La politique commerciale de l’ancien président Donald Trump est au cœur d’une bataille juridique devant la Cour suprême des États-Unis, tandis que l’administration actuelle défend les droits de douane comme un outil essentiel à la protection de l’économie américaine. L’enjeu est de taille : plus de 215 milliards de dollars de recettes douanières sont en jeu, et l’issue pourrait redéfinir les pouvoirs du président en matière de commerce international.
Les arguments ont débuté le 5 novembre 2025, et la Cour suprême doit déterminer si Trump avait le pouvoir, en vertu de la Loi sur les pouvoirs économiques d’urgence internationaux (IEEPA), d’imposer ces droits de douane, et si ces actions ont empiété sur les prérogatives du Congrès. Une cour d’appel fédérale avait précédemment jugé que Trump avait outrepassé ses pouvoirs en utilisant l’IEEPA pour justifier de nouveaux tarifs sur les marchandises importées, estimant que cette compétence revenait au Congrès ou aux mécanismes de politique commerciale existants.
L’administration américaine, par la voix de son porte-parole Kush Desai, a affirmé que les droits de douane étaient une utilisation légitime des pouvoirs présidentiels. « Nous attendons avec impatience une victoire finale sur cette affaire devant la Cour suprême », a-t-il déclaré.
Parallèlement à cette bataille juridique, Donald Trump a défendu avec véhémence sa politique tarifaire, affirmant qu’elle avait contribué à la prospérité économique des États-Unis.
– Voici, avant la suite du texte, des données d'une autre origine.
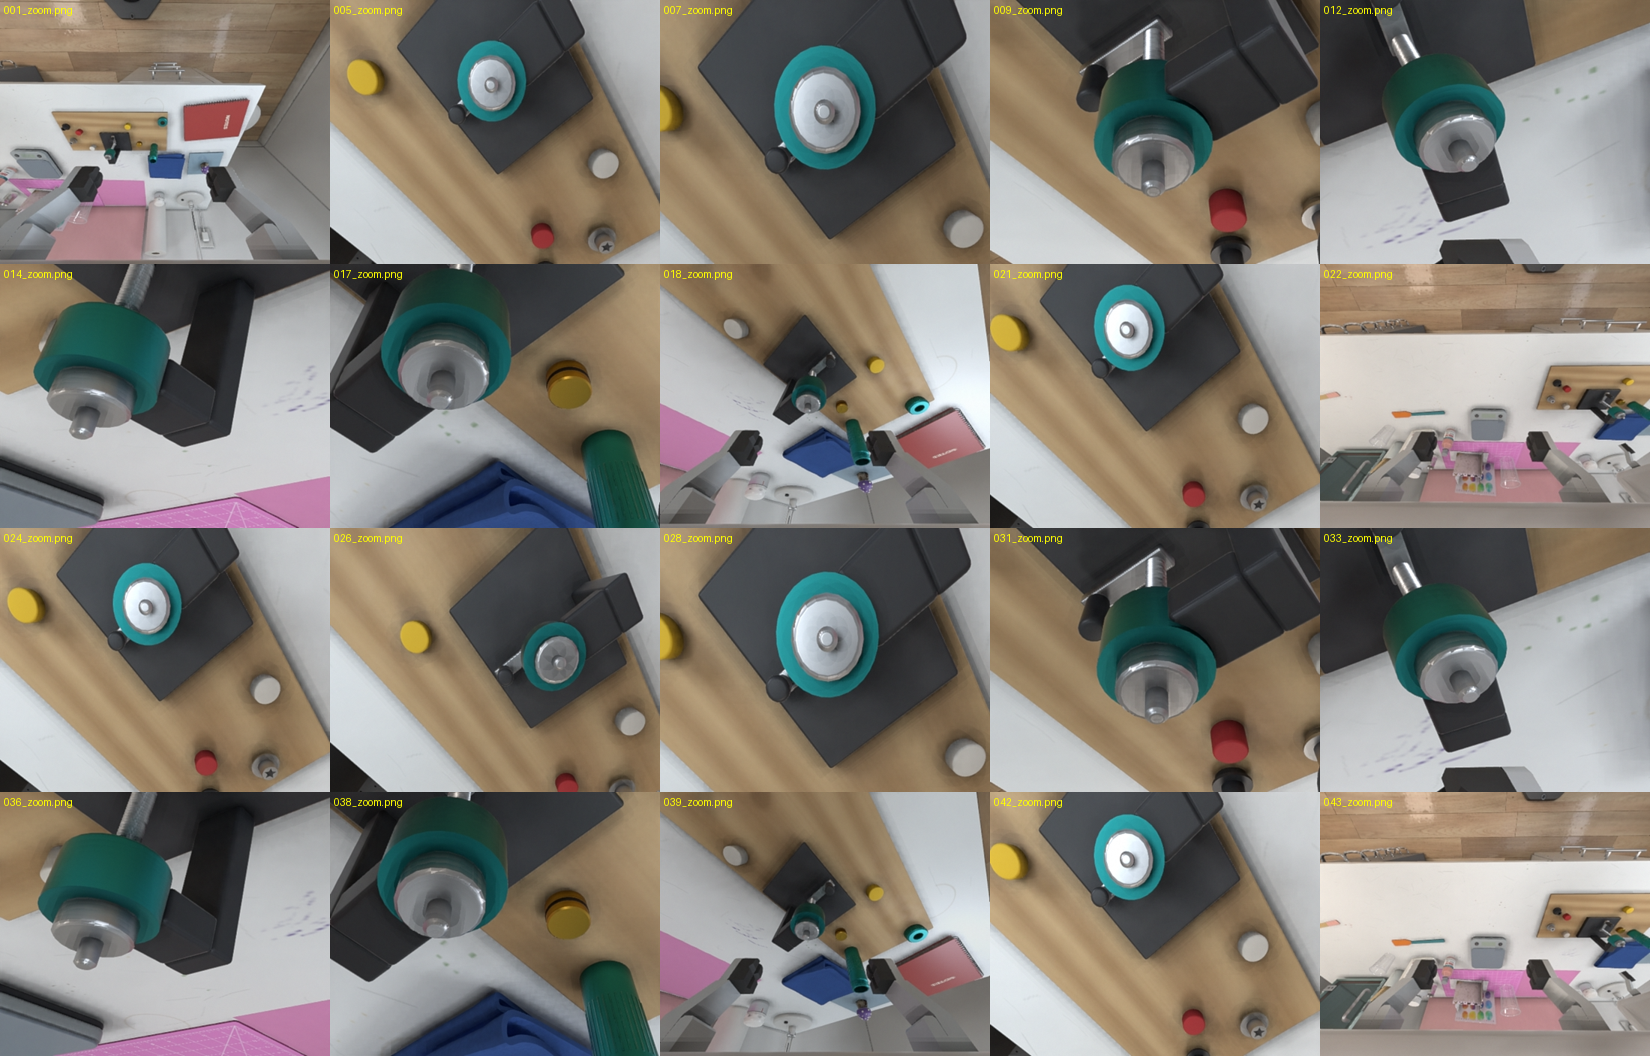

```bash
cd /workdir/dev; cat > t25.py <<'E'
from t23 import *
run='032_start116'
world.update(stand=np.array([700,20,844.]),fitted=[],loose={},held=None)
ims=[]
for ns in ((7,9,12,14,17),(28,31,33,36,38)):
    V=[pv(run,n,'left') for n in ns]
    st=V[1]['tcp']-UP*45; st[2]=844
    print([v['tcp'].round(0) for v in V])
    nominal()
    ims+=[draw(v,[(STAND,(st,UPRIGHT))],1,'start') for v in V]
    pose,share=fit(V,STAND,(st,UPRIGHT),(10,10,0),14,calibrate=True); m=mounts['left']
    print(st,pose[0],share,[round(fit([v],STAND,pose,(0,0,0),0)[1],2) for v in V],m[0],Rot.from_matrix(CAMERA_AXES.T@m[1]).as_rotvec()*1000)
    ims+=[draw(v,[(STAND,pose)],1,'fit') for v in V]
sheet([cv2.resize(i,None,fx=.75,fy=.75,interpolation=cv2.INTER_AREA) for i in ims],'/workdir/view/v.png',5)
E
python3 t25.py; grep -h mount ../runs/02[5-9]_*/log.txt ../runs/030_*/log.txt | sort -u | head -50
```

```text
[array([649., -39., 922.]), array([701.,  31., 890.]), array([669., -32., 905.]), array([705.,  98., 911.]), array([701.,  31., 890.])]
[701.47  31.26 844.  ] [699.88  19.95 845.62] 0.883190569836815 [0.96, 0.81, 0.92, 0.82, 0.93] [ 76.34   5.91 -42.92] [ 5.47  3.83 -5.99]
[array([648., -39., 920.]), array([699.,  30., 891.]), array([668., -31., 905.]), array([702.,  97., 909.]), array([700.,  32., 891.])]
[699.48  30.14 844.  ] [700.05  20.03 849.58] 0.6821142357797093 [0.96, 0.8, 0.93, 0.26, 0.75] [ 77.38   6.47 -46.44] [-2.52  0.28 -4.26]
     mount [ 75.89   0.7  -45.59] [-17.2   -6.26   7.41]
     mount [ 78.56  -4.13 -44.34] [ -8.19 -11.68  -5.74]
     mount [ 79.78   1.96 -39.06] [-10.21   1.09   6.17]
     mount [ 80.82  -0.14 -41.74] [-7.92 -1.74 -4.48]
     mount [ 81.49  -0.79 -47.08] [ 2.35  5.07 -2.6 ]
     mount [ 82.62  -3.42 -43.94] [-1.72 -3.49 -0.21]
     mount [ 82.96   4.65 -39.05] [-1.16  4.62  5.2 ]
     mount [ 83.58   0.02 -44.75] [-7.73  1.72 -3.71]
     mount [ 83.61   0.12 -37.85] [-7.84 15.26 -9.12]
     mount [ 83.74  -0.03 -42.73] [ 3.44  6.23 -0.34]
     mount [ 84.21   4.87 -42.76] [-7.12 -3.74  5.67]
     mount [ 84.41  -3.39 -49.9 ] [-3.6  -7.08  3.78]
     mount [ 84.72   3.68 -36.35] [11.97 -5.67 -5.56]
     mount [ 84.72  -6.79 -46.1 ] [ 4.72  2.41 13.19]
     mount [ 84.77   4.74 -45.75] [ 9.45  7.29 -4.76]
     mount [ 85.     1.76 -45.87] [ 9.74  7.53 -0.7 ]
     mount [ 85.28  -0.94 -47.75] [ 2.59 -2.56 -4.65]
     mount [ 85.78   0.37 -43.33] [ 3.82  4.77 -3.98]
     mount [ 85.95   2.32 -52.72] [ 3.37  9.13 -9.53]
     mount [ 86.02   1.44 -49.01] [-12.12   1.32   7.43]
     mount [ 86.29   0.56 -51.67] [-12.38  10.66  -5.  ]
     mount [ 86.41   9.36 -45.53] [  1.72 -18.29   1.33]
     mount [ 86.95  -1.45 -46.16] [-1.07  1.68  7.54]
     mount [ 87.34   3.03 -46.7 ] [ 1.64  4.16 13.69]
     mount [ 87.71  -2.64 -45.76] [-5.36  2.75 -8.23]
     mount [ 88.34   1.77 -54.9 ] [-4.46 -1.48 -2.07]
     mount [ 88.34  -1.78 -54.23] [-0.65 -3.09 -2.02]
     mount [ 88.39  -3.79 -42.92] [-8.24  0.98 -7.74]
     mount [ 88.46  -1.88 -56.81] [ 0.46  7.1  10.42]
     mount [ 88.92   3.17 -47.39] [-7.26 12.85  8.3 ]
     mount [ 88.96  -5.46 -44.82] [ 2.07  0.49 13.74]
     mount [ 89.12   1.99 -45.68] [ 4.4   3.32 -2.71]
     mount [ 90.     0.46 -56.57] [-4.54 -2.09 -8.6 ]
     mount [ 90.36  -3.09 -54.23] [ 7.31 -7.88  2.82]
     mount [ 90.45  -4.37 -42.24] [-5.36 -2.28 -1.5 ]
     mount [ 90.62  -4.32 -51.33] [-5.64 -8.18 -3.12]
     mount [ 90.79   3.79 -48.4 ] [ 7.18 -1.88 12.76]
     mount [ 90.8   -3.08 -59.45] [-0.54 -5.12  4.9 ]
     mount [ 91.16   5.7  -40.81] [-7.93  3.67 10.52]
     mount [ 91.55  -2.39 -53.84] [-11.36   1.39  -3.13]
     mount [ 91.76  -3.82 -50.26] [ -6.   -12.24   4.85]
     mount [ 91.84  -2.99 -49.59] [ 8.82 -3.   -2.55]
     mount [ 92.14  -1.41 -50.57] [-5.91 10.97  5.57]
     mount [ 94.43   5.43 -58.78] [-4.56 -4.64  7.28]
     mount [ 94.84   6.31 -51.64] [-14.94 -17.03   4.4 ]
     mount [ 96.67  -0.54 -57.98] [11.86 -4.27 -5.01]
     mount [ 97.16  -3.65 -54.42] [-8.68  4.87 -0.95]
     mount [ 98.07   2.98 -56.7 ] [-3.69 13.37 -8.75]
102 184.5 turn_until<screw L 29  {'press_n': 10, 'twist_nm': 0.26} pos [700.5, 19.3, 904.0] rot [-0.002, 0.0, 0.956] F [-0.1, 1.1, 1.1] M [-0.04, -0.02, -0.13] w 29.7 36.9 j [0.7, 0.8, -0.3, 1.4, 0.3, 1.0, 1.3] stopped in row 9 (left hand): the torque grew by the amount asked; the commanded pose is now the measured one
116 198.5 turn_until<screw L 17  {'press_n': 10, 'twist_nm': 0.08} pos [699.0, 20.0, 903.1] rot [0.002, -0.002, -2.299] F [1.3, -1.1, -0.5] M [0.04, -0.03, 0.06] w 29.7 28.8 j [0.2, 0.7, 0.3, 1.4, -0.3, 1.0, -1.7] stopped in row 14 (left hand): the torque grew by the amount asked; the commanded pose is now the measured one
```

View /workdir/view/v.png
Il a même qualifié ceux qui s’opposent aux droits de douane de « fous » sur son réseau social Truth Social : « Les gens qui s’opposent aux droits de douane sont des FOOLS ! Nous sommes désormais le pays le plus riche et le plus respecté au monde, avec une inflation quasiment nulle et un cours boursier record. »
Trump a également promis de redistribuer les revenus générés par ces droits de douane aux Américains, sous la forme d’un dividende d’au moins 2 000 dollars par personne (à l’exclusion des hauts revenus). Il a également affirmé que les États-Unis étaient sur le point de commencer à « rembourser notre ÉNORME DETTE », qui s’élève actuellement à plus de 38 000 milliards de dollars (environ 38 000 milliards d’euros), selon les derniers chiffres du département du Trésor.
Les recettes douanières ont connu une forte augmentation depuis l’annonce du « Jour de la Libération » tarifaire par Trump en avril. Elles sont passées de 23,9 milliards de dollars en mai à 28 milliards de dollars en juin et 29 milliards de dollars en juillet. Au total, pour l’exercice 2025, qui s’est achevé le 30 septembre, les recettes douanières ont atteint 215,2 milliards de dollars. Depuis le 1er octobre, début de l’exercice 2026, les États-Unis ont déjà collecté 35,9 milliards de dollars grâce aux droits de douane.
Trump a également souligné que son programme économique avait conduit à des « investissements records » dans les usines et les installations de fabrication américaines, affirmant que les États-Unis étaient devenus « le roi des visites » grâce à l’amélioration de la balance commerciale.